歩いたり話したりするヒューマノイドロボット(人型ロボット)は、かつては完全にサイエンスフィクションの世界に属していた。しかしモルガン・スタンレーの最近の報告書は、2035年までに数百万体、2050年には10億体のヒューマノイドロボットが人間社会に存在すると予測している。
だが、10年も待つ必要はなさそうだ。実際、人間そっくりで実用的なロボットの「第一波」はすでに現れている。近年、世界有数のAI企業のロボット研究所から、多数の試作機や量産モデルが研究室を飛び出し、実社会へと進出している。
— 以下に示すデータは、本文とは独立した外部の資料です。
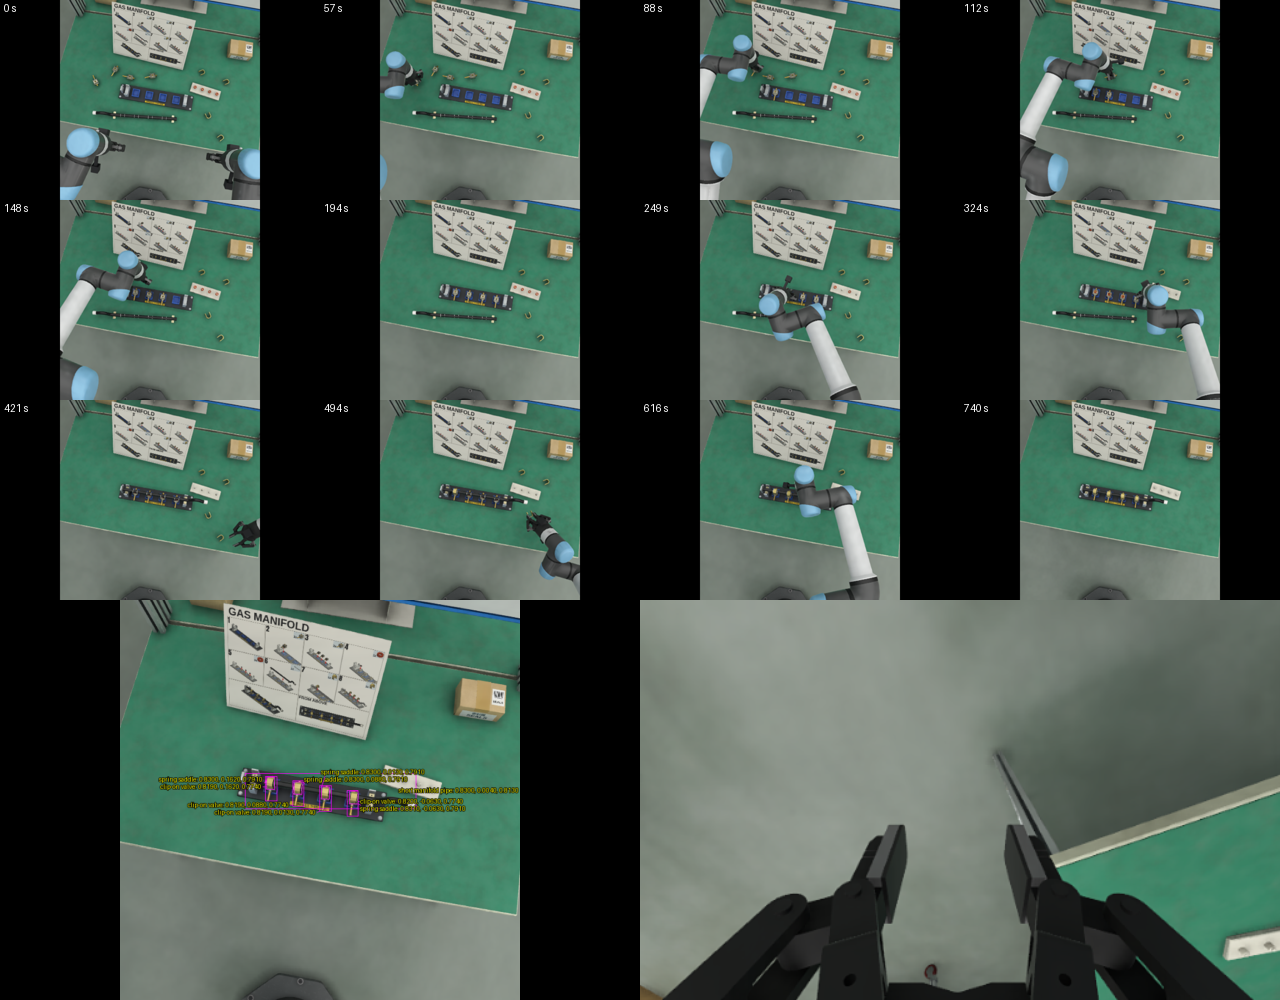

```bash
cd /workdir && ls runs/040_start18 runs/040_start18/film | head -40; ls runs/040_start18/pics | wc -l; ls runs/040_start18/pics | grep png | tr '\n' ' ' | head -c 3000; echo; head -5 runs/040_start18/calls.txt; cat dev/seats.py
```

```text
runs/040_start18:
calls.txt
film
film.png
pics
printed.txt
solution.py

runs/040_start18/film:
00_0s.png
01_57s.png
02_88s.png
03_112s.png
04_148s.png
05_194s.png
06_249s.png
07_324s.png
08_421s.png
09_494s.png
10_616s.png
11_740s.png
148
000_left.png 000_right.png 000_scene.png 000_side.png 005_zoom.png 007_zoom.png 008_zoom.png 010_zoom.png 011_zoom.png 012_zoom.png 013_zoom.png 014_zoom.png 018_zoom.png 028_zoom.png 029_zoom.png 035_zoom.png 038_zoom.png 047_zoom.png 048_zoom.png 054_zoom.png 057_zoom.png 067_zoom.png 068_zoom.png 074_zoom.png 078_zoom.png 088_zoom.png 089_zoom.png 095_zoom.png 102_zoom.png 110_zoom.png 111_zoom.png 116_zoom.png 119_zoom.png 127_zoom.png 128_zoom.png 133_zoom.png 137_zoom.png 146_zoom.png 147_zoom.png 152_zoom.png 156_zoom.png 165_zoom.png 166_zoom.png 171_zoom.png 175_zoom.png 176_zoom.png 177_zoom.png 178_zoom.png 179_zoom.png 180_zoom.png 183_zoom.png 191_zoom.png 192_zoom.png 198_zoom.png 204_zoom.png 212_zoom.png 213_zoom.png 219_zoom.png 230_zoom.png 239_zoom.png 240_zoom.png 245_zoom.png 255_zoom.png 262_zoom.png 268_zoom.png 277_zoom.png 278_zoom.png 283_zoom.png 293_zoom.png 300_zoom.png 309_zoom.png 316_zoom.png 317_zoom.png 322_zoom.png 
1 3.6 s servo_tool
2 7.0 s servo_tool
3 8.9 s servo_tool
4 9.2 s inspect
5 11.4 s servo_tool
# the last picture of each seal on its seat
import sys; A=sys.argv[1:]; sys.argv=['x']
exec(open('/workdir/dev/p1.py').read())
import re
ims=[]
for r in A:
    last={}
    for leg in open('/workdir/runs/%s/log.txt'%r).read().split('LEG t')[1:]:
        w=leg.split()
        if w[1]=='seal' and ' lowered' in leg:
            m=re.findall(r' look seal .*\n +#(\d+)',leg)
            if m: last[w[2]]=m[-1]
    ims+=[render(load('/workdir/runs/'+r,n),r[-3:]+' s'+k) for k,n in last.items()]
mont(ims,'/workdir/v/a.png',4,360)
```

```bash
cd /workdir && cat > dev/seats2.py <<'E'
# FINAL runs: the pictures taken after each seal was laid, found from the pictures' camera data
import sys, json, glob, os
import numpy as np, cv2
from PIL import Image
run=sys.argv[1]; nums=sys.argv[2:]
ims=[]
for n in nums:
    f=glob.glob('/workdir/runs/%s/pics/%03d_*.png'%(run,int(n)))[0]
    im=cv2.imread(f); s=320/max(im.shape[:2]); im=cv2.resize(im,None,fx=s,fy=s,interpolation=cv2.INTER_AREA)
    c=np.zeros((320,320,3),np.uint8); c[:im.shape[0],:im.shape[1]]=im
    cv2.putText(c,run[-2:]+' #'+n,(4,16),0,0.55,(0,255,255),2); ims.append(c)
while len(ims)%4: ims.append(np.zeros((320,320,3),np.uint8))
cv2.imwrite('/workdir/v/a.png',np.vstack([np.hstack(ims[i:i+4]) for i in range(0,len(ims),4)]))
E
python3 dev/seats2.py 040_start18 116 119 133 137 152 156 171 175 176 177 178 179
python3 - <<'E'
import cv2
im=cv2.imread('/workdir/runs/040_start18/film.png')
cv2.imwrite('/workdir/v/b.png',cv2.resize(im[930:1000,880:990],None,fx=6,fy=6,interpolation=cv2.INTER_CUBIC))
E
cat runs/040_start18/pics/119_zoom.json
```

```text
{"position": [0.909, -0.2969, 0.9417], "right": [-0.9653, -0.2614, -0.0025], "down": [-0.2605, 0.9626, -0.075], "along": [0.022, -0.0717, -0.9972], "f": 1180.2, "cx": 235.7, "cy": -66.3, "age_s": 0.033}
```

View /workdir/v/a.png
外見や機能こそ多様だが、「人間の身体構造を模倣し、従来は人間しかこなせなかった物理作業を担う」という核心概念は共通している。
本稿では、すでに私たちの間に登場している(あるいは間もなく登場する)高度で有用、印象的で時に恐ろしいヒューマノイドロボットを紹介しよう。
『Optimus Generation 2』(価格:量産時に約296万〜444万円と予測)
Optimus Generation 2は、現行ヒューマノイドの中で最も知名度が高い。イーロン・マスクは将来このロボットがテスラ車よりも重要になると公言した。2023年発表の第2世代はテスラ工場で作業をこなしたとされ、車両と同じエンドツーエンド自動化フレームワーク上にモーター、バッテリー、AI、ナビゲーションを統合している。触覚センサー付きの手と人間らしい歩行が最大の特徴だ。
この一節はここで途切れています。